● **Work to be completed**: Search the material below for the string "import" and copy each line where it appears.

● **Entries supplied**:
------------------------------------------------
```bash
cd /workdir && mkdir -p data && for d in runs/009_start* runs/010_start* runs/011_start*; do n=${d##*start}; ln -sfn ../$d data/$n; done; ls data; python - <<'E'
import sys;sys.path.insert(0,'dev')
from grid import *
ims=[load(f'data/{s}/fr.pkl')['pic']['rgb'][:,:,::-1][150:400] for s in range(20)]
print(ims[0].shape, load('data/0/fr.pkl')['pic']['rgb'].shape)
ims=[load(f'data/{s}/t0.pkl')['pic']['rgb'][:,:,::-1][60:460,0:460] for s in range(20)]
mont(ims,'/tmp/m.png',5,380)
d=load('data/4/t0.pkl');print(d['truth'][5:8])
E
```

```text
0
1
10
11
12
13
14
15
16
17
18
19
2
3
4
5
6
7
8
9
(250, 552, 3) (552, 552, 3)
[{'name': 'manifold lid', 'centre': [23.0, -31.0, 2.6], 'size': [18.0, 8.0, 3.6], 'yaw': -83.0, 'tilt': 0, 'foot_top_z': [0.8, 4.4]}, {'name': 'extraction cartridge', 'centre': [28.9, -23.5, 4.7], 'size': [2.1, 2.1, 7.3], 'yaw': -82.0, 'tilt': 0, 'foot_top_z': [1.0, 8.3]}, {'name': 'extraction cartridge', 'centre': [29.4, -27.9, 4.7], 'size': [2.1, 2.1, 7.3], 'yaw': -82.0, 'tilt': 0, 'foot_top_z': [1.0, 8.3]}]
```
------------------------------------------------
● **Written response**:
import sys;sys.path.insert(0,'dev')
from grid import *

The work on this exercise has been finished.